Comments: 4   [ 1 ignored ]   Visited by: 95 users
07.03.2016 - 16:35
I believe that being artistic has much more to do with the sheer enjoyment it brings than the complexity it might hold. As a matter of fact, 'simple' is an art unto itself. This is one of my favorite albums of all time. I respect the opinions however of this review; interesting read.
07.03.2016 - 21:53
Dark Cornatus
I thought this album was on part with Summoning's best work to be honest. I don't care if they sound the same, it's a great album to me.
08.03.2016 - 01:21
While I understand where you're coming from (even if I disagree with your summation and general feeling toward the album), I have to take serious issue with one statement you make:

"The epic sound means that the atmosphere is only epic in the way that a lengthy book series is epic for being lengthy. A thick book without interesting characters, emotionally gripping plotlines, or surprising twists is not epic in any other sense of the word."

I can only assume you haven't read the Malazan Book of the Fallen by Steven Erikson and Ian C. Esslemont, which this entire album and even the band's name is inspired by or have read much about them, but as someone who has, I can tell you that the album very well captures the often hopeless, grim nature of that series, which is clearly the aim; the series doesn't in any way, shape or form lack for "...interesting characters, emotionally gripping plotlines, or surprising twists..." I imagine a band could make a Blind Guardian-esque length career off of writing about the specific characters, twists and paths of the books, like Blind Guardian have for Tolkien's works.
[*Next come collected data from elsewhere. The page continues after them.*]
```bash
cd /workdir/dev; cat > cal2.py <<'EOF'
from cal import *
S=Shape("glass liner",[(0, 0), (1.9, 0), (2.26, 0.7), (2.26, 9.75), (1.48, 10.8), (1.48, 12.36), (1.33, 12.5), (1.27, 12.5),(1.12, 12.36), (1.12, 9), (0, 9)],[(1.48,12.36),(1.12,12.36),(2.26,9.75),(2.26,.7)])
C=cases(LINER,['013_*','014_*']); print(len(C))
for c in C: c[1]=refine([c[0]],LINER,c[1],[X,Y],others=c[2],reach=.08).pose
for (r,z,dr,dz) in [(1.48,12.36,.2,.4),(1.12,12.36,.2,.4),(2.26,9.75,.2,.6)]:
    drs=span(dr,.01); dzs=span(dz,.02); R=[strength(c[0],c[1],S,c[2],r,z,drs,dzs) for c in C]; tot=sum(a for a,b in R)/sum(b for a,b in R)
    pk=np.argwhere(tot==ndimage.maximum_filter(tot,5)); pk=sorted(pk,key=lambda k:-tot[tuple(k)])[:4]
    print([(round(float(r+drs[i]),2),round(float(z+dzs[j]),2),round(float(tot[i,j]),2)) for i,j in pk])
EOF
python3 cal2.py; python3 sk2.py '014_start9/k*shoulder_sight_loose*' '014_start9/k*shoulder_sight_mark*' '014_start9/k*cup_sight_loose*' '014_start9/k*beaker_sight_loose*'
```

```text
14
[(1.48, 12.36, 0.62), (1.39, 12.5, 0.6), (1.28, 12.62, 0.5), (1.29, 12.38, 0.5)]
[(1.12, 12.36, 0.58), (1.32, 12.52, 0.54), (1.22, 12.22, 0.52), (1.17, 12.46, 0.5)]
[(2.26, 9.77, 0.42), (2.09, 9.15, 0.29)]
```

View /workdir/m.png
Echoes Of Battle doesn't seek to do this. Instead, it concentrates on either large scale events (each of which have the backdrop of either centuries or millenia of history building up to it), or the struggle of specific races and/or societies (again, with a rich backstory behind each) rather than specific characters or twists in the plot. Which is why, personally, I find the choice of style, that of an atmospheric, epic type (obviously of a Summoning worshipping variety) to be very fitting for the subject matter.
01.09.2016 - 16:36
Dungeon Master
Re-visting this album and my review today. I appreciate the comments and I am starting to think I might have been too harsh on Caladan Brood here. I guess this is what happens, when someone, who has recently started learning music theory and composing music tries to evaluate an album that isn't trying at all to be complex. It's so easy to think you know better than you actually do in this situation, it is so easy to make the mistake of approaching an album from a completely wrong angle. While Summoning and Caladan Brood and other similar bands still aren't my exact cup of tea, I think I've slowly learnt to appreciate this style a bit more in the last 6 months. I'd never rate this lower than with 7.5 if I were to re-review it. Also, I wouldn't use expressions such as "not much effort in the songwriting", since that once again, is pretending to know more than I can know, at least when it comes to bands, who's style isn't exactly my taste.

@ Druss: Thank You for the information about Caladan Brood's inspirations, you are a true fan of the band!
I am not nor have I ever been a musician or a member of a one-man band, especially a band that has a name that starts with "D".